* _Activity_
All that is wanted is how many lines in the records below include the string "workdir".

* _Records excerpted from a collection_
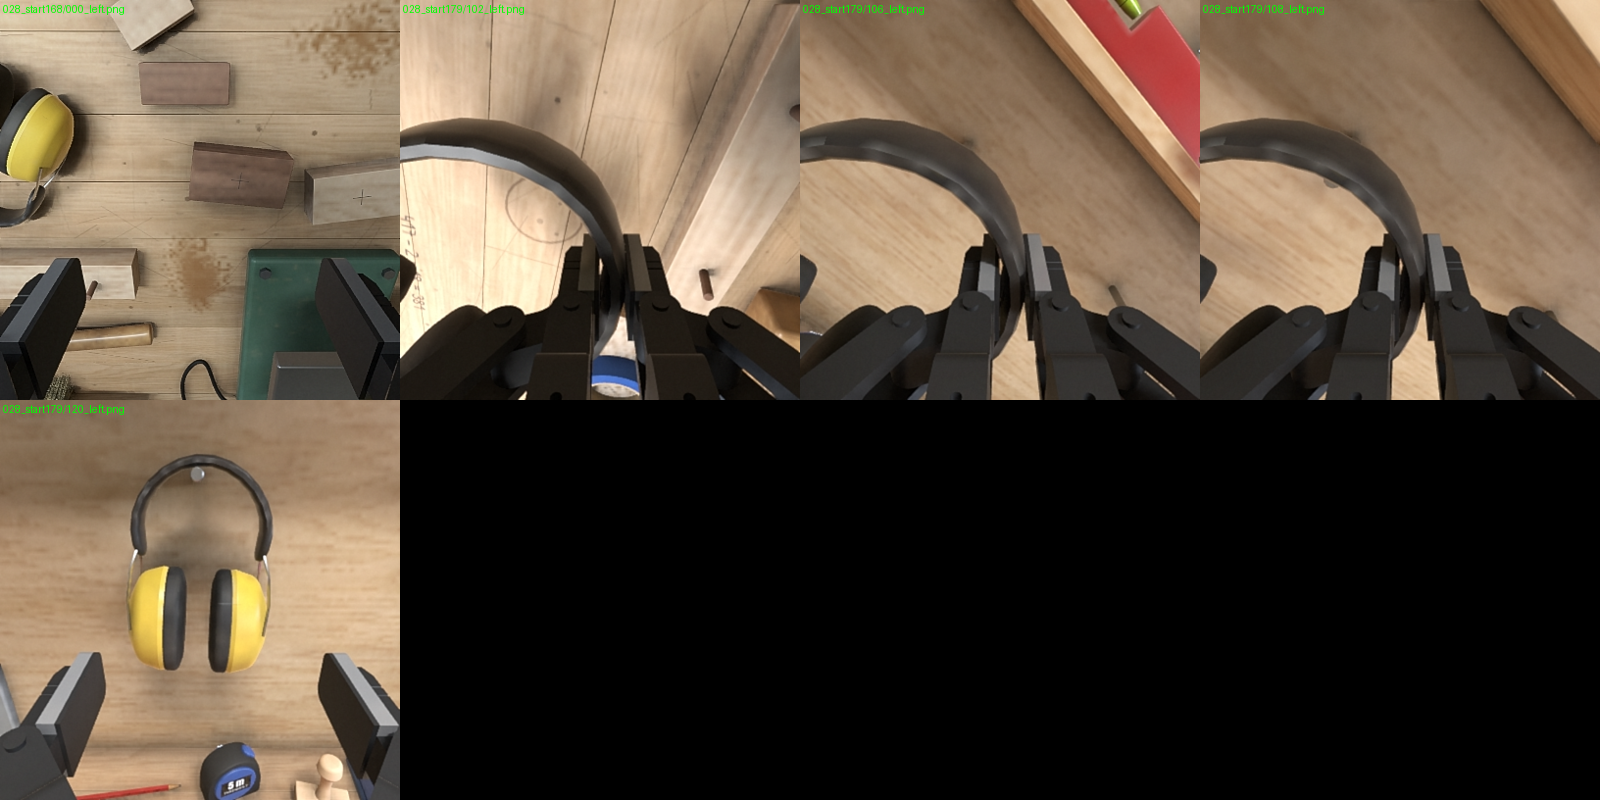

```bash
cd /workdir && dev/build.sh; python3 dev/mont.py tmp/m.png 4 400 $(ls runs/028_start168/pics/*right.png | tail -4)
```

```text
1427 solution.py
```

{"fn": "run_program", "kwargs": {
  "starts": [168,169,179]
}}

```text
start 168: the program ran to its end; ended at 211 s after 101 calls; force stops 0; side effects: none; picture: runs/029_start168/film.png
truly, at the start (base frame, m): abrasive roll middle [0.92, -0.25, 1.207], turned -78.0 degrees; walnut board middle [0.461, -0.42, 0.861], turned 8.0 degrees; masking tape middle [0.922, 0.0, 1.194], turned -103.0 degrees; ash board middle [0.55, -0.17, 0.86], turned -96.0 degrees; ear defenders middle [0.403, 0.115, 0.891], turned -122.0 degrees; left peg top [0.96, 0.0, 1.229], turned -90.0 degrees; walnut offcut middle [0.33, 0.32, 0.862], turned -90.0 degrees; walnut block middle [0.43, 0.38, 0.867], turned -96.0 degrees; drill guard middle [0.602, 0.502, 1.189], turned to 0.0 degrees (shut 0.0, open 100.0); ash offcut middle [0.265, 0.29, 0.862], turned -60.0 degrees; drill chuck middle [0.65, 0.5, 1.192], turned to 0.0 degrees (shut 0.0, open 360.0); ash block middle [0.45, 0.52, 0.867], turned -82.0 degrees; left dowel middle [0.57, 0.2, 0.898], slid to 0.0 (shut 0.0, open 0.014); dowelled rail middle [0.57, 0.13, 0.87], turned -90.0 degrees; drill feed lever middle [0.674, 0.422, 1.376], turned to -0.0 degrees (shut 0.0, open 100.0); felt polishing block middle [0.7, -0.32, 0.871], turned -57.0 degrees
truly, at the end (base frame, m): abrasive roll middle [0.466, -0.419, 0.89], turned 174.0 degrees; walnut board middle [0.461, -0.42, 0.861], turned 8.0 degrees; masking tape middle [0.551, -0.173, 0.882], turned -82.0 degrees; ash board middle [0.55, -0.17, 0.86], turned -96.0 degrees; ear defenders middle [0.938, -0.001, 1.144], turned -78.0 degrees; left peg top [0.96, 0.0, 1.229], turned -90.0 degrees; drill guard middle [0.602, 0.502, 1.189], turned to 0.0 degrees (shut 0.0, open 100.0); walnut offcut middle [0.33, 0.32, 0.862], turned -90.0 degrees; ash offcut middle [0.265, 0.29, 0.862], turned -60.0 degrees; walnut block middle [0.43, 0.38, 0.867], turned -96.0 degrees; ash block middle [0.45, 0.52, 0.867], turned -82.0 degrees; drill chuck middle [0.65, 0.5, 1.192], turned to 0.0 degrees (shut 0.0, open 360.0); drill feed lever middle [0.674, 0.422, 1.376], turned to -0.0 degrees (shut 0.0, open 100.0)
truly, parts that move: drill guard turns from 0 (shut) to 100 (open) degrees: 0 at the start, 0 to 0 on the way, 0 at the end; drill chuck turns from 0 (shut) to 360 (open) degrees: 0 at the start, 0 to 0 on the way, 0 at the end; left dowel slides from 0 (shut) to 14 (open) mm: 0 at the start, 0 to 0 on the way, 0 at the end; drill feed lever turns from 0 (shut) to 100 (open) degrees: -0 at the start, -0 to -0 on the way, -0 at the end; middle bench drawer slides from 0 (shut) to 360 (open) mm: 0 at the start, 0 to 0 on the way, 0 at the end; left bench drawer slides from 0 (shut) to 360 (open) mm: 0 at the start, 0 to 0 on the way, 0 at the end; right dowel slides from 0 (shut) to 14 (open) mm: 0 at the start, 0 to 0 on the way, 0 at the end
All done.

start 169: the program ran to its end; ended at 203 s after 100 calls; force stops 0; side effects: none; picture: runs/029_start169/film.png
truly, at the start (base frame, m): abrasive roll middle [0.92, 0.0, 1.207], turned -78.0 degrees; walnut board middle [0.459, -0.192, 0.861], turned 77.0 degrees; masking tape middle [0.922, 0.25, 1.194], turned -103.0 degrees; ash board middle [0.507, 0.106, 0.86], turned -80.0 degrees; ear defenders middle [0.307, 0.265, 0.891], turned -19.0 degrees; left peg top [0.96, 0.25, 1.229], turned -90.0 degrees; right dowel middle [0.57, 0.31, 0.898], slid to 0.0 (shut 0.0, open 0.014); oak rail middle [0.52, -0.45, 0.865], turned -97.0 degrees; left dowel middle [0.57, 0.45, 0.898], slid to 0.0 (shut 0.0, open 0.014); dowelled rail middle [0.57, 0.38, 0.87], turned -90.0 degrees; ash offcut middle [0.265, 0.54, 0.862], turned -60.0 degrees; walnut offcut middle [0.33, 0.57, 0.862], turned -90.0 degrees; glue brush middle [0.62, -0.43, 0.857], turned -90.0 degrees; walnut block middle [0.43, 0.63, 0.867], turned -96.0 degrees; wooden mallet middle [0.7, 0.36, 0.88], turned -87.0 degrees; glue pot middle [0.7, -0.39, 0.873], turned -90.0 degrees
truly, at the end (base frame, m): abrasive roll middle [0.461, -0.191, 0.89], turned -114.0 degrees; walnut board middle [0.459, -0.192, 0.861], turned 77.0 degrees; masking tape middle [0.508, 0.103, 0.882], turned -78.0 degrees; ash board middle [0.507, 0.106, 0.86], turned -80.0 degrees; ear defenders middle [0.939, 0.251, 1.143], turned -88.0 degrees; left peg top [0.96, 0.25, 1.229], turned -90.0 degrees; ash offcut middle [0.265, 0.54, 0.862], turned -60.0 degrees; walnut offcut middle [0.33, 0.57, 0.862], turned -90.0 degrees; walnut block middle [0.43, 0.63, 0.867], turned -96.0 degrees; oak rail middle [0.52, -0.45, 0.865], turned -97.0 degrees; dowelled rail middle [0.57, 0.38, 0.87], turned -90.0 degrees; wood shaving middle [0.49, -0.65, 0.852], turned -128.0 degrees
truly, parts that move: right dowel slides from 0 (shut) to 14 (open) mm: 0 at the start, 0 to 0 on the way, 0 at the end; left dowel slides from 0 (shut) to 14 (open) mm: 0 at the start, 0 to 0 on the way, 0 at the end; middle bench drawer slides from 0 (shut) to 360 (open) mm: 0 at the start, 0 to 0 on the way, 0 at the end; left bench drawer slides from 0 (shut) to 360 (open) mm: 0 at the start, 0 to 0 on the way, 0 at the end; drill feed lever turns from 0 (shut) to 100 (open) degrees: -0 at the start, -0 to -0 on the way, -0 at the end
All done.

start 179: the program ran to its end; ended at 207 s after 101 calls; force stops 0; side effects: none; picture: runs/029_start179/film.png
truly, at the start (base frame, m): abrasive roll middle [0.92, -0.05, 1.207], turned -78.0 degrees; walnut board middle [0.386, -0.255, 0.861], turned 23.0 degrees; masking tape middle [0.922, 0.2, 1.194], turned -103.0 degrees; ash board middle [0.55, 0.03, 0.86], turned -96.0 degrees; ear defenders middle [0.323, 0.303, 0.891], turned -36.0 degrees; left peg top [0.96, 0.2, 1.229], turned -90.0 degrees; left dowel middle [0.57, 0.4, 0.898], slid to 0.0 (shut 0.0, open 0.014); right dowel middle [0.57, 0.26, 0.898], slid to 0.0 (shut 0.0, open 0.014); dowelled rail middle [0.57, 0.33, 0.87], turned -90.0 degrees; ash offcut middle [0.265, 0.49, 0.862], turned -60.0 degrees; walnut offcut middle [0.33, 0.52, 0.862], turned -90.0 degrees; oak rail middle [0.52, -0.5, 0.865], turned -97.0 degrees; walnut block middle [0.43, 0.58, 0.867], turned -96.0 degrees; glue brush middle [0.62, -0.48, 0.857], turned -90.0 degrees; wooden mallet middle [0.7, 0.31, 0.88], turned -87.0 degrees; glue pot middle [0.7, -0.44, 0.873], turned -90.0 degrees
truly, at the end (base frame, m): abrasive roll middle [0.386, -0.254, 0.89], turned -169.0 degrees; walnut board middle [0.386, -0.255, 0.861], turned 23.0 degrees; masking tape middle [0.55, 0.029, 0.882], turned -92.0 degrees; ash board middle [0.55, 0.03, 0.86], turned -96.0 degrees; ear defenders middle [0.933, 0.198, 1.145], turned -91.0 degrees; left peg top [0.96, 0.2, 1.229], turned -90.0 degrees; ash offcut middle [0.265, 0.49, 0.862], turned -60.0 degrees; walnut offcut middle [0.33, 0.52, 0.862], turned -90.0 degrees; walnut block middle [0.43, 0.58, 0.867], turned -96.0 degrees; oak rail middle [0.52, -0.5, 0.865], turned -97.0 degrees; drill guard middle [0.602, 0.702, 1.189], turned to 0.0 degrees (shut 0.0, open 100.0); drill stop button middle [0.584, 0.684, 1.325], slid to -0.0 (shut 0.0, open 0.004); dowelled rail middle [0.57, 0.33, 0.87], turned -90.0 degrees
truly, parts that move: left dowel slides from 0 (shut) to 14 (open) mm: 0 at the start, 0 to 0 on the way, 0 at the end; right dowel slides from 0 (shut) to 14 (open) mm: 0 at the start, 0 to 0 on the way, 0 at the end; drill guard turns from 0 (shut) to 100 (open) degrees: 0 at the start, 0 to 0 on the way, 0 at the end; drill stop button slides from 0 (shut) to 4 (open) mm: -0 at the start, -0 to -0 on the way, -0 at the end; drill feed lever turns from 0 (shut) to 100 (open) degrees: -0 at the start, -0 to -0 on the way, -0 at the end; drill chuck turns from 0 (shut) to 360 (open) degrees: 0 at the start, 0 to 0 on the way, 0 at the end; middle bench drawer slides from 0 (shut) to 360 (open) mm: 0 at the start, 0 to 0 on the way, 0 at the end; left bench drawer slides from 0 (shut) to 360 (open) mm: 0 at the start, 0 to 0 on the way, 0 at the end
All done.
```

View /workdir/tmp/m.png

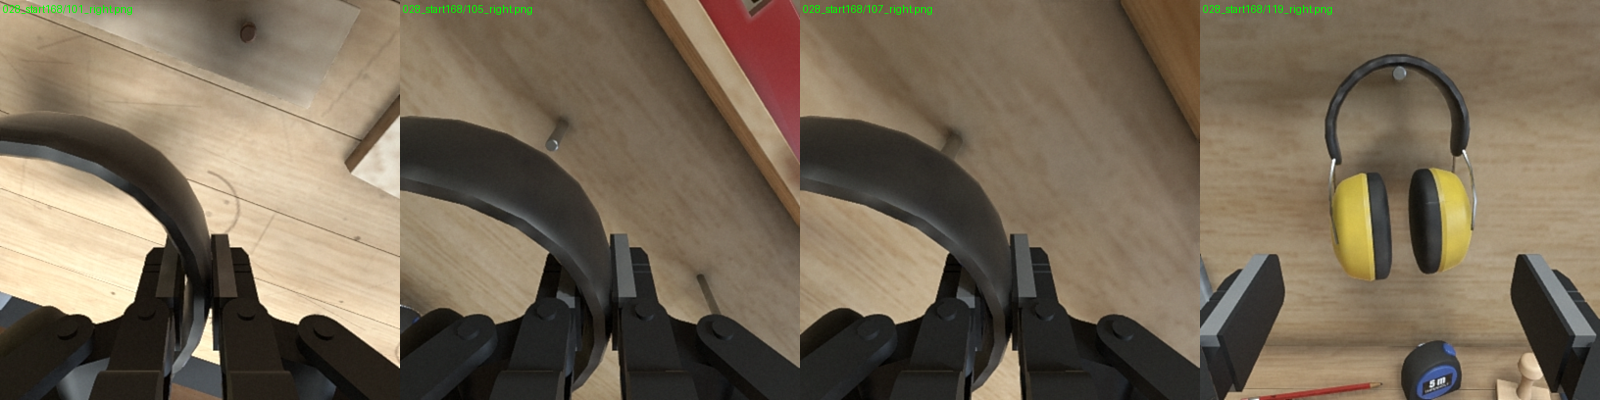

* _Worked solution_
2